LSD Dream Emulator is a PlayStation video game released in 1998 by Asmik Ace Entertainment, based on an MS-DOS program created in 1992 by Osamu Sato. Basically, the game consists of exploring a surrealistic dream world, where the player explores various dreamscapes and interacts with various objects.

Despite its PS1 limitations and overall obscurity, a few years ago it seemed that everyone wanted to play this game. At first, said captivation seems unjustified. The game mechanics are mostly just walking, and that is it. There are no goals, enemies, or allies. From a first-person perspective, you explore different worlds, and once you hit a wall, character, or object, you get teleported to a new space. However, LSD’s charm is not based on action. This game is an artful piece of experimental media.

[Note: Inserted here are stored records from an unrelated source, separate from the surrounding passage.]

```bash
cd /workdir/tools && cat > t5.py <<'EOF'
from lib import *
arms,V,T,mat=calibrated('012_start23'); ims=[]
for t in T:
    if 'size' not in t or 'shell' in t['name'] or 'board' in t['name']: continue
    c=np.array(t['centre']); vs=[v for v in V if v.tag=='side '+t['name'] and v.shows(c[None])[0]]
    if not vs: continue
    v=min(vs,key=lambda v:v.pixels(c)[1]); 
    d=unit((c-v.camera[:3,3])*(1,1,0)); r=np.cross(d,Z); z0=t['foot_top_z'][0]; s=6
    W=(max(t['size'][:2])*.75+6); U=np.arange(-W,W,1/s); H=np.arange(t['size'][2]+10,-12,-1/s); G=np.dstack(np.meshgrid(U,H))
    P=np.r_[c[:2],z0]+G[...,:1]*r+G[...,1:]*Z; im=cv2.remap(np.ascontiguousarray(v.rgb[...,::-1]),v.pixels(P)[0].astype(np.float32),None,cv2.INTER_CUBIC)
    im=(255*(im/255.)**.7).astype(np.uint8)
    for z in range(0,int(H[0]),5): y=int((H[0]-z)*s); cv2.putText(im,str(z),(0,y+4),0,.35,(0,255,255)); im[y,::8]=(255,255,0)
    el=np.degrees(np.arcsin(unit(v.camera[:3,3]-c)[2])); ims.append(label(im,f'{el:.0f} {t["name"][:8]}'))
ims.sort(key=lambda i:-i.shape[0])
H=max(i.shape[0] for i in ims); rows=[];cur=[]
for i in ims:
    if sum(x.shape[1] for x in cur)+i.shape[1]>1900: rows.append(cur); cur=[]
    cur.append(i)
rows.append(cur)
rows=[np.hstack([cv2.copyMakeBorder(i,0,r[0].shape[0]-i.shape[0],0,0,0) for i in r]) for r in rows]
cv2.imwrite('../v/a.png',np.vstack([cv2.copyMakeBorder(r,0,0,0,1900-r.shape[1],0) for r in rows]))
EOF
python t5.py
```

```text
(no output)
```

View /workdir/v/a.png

What’s LSD Dream Emulator about?

As mentioned before, the game has no objective, at least not in a conventional sense. You, as a player, only can interact with the dream world, but the interesting part is that every “dream” will be different each time. Each game session represents a day in a year, so the mood of the main character changes and affects the environment. Every time you finish an in-game day, you will see a chart in which you will see the words “dynamic”, “downer”, “static” and “upper” and a red dot will indicate the mental state you were in before waking up. Hopefully, this will give you a hint on why certain creatures and textures spawn and try to make things different to avoid them or to make them appear on purpose. The only enemy you may find is a shadowy human figure that will follow you to make your dream end. Some fans have many theories about how to get more disturbing sequences like stumbling upon creatures instead of walls during the gameplay, but for the most part, LSD is a random game where the experience prevails over the mechanics.

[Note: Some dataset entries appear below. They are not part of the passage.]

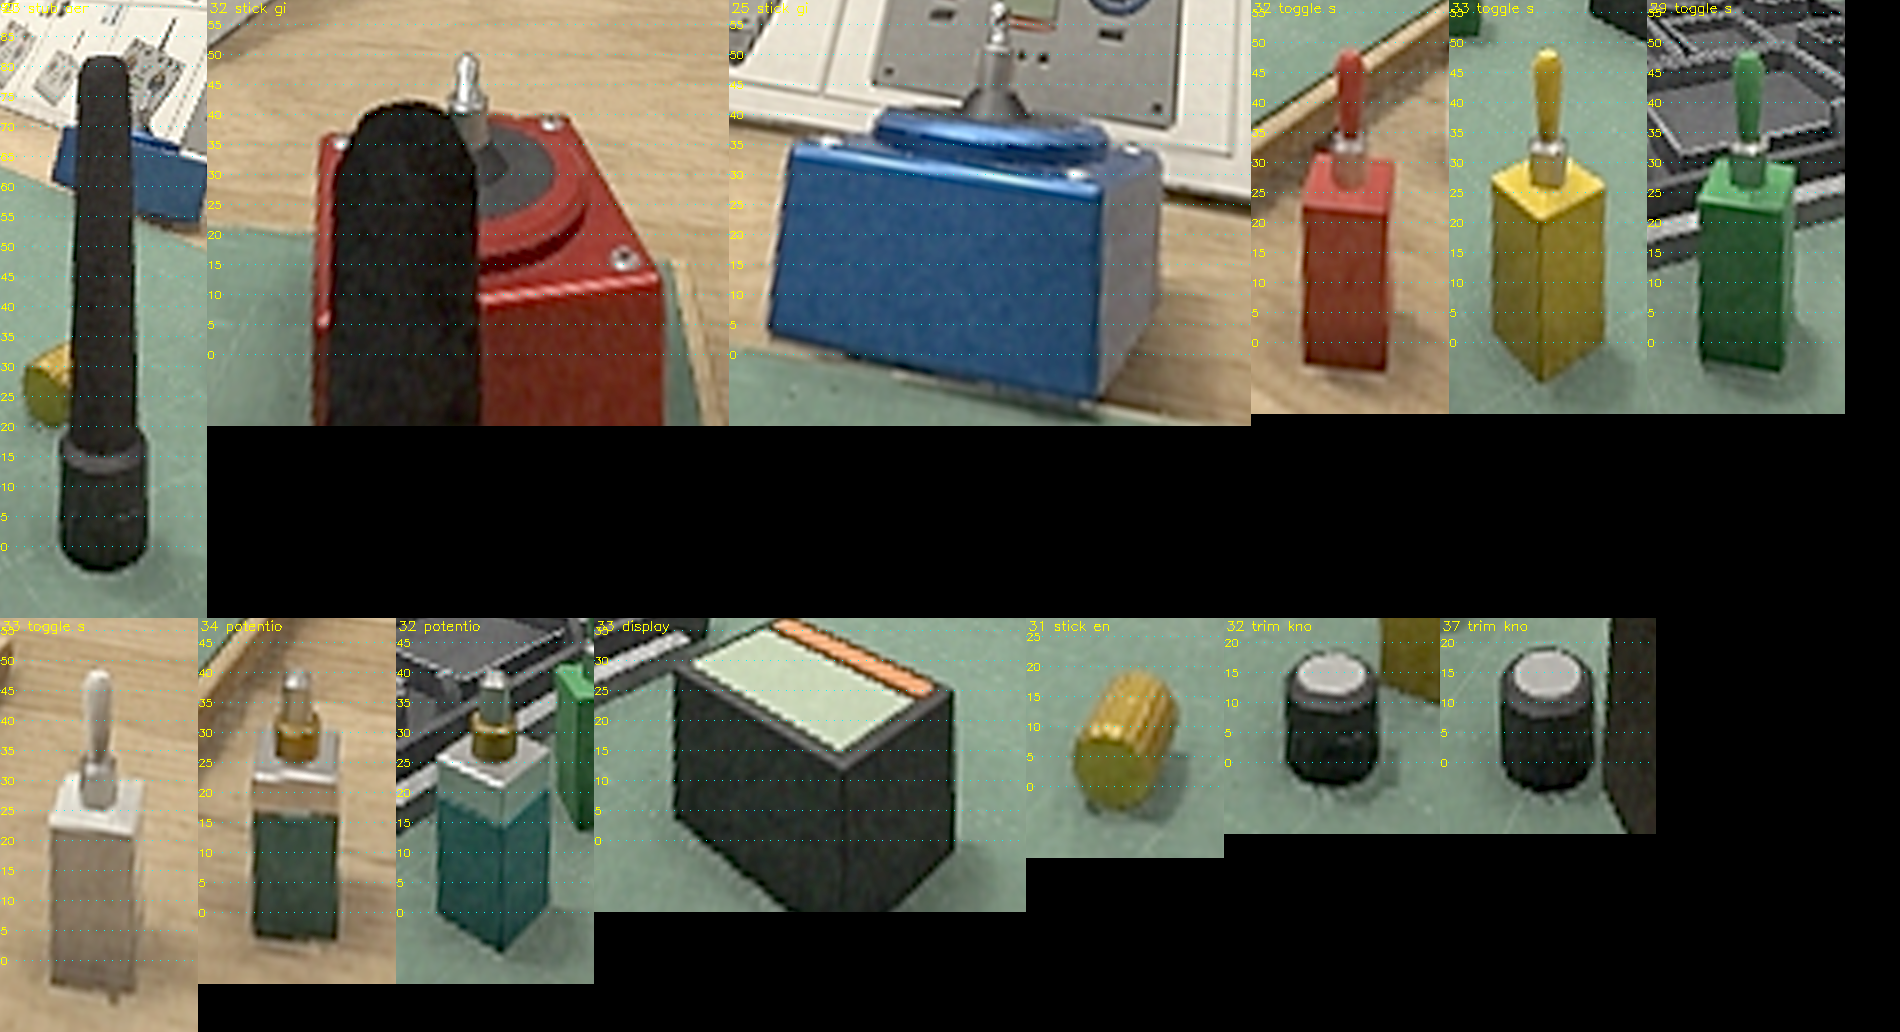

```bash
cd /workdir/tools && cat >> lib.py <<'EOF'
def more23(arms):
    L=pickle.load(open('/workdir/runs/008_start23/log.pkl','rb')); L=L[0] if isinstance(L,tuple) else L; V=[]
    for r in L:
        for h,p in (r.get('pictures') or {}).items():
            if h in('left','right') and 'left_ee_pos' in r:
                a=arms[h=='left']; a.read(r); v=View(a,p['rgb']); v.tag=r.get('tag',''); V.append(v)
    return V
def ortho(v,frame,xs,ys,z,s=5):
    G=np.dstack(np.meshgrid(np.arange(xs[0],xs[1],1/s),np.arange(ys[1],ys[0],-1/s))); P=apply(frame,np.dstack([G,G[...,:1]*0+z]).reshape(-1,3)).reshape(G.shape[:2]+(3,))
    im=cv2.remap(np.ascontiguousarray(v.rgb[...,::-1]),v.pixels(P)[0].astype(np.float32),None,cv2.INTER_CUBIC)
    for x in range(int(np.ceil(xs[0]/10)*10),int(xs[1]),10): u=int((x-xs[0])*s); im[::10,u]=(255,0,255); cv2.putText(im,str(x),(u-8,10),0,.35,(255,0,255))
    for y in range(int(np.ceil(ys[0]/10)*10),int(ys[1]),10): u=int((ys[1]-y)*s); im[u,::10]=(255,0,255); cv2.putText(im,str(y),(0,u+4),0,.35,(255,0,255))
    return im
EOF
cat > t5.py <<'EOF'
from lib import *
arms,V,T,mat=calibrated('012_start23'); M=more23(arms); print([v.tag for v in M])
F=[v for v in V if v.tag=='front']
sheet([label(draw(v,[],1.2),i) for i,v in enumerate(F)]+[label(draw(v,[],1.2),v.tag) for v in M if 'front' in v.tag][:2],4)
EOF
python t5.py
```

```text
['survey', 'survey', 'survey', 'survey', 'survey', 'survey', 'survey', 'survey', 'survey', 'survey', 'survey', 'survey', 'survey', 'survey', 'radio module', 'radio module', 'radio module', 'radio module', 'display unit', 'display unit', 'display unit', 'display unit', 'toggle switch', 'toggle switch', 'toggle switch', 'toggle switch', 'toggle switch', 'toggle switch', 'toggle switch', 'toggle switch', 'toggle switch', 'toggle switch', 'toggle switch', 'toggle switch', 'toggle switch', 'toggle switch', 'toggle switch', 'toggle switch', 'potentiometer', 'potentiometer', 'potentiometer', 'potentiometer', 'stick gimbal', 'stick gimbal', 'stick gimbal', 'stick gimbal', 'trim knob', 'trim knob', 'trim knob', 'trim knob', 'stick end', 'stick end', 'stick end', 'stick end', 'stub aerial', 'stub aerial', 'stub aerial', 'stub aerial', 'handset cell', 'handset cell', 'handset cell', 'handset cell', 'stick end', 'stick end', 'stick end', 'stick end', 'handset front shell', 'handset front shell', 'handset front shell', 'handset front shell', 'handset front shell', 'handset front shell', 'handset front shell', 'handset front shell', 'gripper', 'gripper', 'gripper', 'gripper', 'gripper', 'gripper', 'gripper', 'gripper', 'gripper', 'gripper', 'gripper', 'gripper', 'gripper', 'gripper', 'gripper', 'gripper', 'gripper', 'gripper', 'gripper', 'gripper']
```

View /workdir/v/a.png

LSD: Dream Emulator | IDIS

One interesting fact that explains this unique atmosphere is that the creator, Osamu Sato is, above all, a multimedia artist. Every aspect of this game centers around recreating the feeling you get while you dream, so every LSD scenario can go from whimsical, to surreal and then end up absolutely terrifying in just one game session. Some levels are known for being quite disturbing like the Violence District where you can find a dead woman hanging from a lamppost or someone kicking a corpse. The Flesh Tunnels, which contain a room full of bouncing fetuses are also terrifying.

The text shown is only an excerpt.